Le festival Vi(ll)es a débuté lundi avec le premier des quatre spectacles que programme la dernière manifestation du TGP avant les grands travaux qui vont transfigurer le CDN de Saint-Denis. Avec Vaterland, le pays du père, qui a débuté le festival lundi 26 mars, Cécile Backès propose une intéressante lecture du récit de Jean-Paul Wenzel en faisant appel à l’image et au son qui deviennent, au-delà de la seule création d’univers sonores ou visuels, de véritables personnages.


Le poste de TSF répond à la guitare électrique, les images de l’Allemagne en ruine après la guerre font écho à celles, brillantes et scintillantes, de la RFA triomphante du début des années 1980. Si les comédiens ont parfois du mal à se hisser à la hauteur de ce cadre vivant (excepté Cécile Gérard, qui campe une Odette naïve à souhait), le résultat est une belle tentative de montrer sur la scène les rapports ambigus entre les peuples, les époques et, au final, les êtres.
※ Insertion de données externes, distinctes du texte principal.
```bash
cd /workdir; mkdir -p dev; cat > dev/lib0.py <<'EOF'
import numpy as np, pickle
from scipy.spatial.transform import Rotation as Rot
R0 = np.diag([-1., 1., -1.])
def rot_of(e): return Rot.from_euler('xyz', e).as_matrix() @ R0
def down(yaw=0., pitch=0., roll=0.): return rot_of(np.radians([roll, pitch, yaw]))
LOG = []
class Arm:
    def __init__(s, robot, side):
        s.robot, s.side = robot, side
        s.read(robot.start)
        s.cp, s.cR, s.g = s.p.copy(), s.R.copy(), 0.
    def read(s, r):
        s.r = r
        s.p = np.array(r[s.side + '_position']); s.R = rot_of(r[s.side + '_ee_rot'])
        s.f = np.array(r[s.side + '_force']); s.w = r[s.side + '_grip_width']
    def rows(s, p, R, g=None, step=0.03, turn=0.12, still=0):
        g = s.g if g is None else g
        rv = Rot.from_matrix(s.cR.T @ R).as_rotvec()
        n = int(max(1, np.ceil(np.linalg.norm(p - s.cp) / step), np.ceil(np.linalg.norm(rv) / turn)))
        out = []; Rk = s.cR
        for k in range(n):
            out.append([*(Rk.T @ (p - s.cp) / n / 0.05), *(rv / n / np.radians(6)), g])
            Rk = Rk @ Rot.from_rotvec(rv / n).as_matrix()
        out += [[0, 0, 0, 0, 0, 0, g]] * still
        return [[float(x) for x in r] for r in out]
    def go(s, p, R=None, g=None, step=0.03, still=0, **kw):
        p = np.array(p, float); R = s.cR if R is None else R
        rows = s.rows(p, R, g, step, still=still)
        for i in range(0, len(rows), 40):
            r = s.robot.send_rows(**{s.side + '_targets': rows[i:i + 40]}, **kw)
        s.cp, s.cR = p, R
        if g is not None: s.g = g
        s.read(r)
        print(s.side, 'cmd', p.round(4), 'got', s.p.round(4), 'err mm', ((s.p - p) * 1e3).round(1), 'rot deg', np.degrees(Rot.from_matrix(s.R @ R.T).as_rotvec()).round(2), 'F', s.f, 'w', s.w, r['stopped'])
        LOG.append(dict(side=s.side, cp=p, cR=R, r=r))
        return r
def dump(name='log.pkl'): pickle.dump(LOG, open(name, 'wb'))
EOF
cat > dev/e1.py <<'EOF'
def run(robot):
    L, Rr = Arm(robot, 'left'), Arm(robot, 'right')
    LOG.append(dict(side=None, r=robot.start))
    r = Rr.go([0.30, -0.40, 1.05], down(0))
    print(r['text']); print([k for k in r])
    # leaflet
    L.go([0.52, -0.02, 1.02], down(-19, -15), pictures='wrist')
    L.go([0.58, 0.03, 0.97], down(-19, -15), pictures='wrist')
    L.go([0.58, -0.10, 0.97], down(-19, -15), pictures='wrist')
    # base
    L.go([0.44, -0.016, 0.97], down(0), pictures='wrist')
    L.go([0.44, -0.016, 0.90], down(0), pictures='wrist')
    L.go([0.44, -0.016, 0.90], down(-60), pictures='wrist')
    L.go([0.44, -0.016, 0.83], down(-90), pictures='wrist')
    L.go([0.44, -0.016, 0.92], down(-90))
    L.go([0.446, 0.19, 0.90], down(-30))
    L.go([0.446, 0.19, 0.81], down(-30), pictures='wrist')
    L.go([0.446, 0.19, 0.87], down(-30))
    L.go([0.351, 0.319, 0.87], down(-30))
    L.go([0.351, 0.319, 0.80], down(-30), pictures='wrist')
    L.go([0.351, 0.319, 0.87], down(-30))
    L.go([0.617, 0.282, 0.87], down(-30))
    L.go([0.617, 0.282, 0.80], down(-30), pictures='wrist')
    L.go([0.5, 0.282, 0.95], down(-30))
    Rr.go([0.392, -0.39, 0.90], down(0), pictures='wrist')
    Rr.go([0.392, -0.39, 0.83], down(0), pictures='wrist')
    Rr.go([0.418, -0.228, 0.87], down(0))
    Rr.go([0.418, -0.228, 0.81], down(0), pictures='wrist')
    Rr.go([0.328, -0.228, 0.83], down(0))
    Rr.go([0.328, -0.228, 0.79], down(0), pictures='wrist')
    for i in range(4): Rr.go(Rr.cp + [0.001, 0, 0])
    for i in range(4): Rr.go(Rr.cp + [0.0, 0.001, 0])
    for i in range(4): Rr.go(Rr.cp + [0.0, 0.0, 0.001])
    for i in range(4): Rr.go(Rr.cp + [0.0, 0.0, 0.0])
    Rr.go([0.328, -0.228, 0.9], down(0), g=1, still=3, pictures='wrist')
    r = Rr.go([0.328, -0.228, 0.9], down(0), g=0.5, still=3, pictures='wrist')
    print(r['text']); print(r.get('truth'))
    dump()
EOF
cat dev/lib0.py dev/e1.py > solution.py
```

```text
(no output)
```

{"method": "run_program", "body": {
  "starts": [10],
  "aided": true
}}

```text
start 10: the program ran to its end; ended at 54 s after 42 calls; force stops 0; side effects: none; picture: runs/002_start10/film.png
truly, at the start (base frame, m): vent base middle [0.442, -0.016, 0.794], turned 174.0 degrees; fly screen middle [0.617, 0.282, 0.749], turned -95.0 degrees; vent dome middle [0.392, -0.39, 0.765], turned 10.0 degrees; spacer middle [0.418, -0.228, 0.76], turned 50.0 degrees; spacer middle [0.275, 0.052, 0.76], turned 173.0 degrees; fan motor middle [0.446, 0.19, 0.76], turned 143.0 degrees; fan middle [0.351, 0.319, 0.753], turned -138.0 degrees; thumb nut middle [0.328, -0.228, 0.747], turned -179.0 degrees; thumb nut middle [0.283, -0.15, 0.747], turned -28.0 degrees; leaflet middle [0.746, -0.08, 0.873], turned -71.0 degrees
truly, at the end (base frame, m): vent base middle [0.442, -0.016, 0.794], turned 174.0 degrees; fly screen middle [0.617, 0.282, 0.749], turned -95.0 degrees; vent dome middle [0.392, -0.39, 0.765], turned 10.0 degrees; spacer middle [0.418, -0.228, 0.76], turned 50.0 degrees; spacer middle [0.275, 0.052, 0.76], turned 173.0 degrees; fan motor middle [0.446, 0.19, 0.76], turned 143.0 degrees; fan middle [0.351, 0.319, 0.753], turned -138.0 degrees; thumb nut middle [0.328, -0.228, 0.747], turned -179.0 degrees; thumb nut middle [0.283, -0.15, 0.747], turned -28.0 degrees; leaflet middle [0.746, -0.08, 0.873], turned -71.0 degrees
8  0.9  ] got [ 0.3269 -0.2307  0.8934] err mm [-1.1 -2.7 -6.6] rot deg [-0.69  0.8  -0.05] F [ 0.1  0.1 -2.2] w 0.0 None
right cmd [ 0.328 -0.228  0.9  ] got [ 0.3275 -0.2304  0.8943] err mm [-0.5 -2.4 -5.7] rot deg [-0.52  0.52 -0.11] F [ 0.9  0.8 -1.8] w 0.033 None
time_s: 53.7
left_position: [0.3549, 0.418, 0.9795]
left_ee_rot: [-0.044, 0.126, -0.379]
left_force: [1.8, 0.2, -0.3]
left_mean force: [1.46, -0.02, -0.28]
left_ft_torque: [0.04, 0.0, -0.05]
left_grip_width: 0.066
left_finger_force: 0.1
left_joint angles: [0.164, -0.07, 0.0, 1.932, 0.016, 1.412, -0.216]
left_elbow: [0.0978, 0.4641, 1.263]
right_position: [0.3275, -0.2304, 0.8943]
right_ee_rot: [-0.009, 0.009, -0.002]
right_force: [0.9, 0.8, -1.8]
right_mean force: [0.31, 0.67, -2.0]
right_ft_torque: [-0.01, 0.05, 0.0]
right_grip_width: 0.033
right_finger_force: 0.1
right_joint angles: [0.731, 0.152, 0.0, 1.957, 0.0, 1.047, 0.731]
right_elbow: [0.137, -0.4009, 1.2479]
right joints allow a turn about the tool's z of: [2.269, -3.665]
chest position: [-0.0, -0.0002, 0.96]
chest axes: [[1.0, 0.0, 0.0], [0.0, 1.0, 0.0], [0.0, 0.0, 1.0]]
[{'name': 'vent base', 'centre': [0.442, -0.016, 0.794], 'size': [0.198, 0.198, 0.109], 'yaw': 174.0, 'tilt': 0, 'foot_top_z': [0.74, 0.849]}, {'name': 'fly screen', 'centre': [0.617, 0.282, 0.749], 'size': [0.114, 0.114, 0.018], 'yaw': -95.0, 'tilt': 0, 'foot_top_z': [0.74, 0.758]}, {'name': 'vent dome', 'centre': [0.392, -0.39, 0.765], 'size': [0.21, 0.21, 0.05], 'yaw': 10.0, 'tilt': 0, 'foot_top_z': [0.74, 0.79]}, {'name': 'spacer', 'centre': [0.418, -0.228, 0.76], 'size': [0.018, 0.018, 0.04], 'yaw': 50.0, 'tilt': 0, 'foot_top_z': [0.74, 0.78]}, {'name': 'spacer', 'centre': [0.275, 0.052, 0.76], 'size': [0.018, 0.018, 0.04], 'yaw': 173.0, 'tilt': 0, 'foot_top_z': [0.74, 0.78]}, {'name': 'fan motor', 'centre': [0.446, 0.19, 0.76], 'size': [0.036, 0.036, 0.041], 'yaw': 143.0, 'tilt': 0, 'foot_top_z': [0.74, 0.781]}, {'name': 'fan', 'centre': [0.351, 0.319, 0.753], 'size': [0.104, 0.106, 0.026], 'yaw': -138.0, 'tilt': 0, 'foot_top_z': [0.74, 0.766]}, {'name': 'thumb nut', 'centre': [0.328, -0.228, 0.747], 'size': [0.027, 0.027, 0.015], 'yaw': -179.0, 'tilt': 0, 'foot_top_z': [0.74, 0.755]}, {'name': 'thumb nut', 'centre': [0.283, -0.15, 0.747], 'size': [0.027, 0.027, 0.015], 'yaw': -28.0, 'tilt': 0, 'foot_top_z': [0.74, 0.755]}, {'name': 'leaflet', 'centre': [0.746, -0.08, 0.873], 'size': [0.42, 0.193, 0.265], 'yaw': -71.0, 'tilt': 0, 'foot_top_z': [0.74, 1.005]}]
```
Le deuxième spectacle de Vi(ll)es se présente sous la forme d’un diptyque. Rassemblés sous le titre Ô mon pays !, Lise Maussion et Damien Mongin ont créé CDI – Sandrine, la destinée d’un trieuse de verre et CDD – Chacal, l’autoroute doit être interrompue. Lise Maussion n’a pas envie de révéler les histoires de ces deux personnages avant que l’on découvre le spectacle. Tout juste concède-t-elle à dire que « Sandrine vit seule et travaille dans une usine et que Chacal travaille en intérim sur les chantiers. Ce sont deux histoires qui se font écho ».

Liberté en Ardèche

Elle et Damien Mongin sont partis vivre en Ardèche en 2008. « Nous y avons trouvé une manière de travailler plus libre qu’à Paris. Nous nous nourrissons de ce qui nous entoure et de ce qui nous arrive. » C’est là qu’ils ont écrit ces deux textes qui interrogent la fragilisation de deux êtres solitaires par le monde extérieur. « Sandrine vit dans le même logement depuis longtemps, travaille dans son usine depuis des années, mène une vie quotidienne ultra réglée alors que Chacal, tout aussi solitaire, bouge au gré de ses chantiers mobiles, qu’il ne choisit pas, et n’a donc pas d’attache. Nous montrons des moments de leurs vies… »


Le troisième volet de Vi(ll)es porte sur un personnage bien réel, Jackie Kennedy. Anne Théron met en scène Jackie, un texte d’Elfriede Jelinek, prix Nobel de littérature en 2004. « J’ai été à la fois séduite par son écriture, puissante, pleine de drôlerie et de dérision mais qui porte quelque chose d’effrayant », dit-elle. Elfriede Jelinek a écrit une fiction à partir d’une réalité et dresse le portrait d’une femme humiliée en explorant sa névrose.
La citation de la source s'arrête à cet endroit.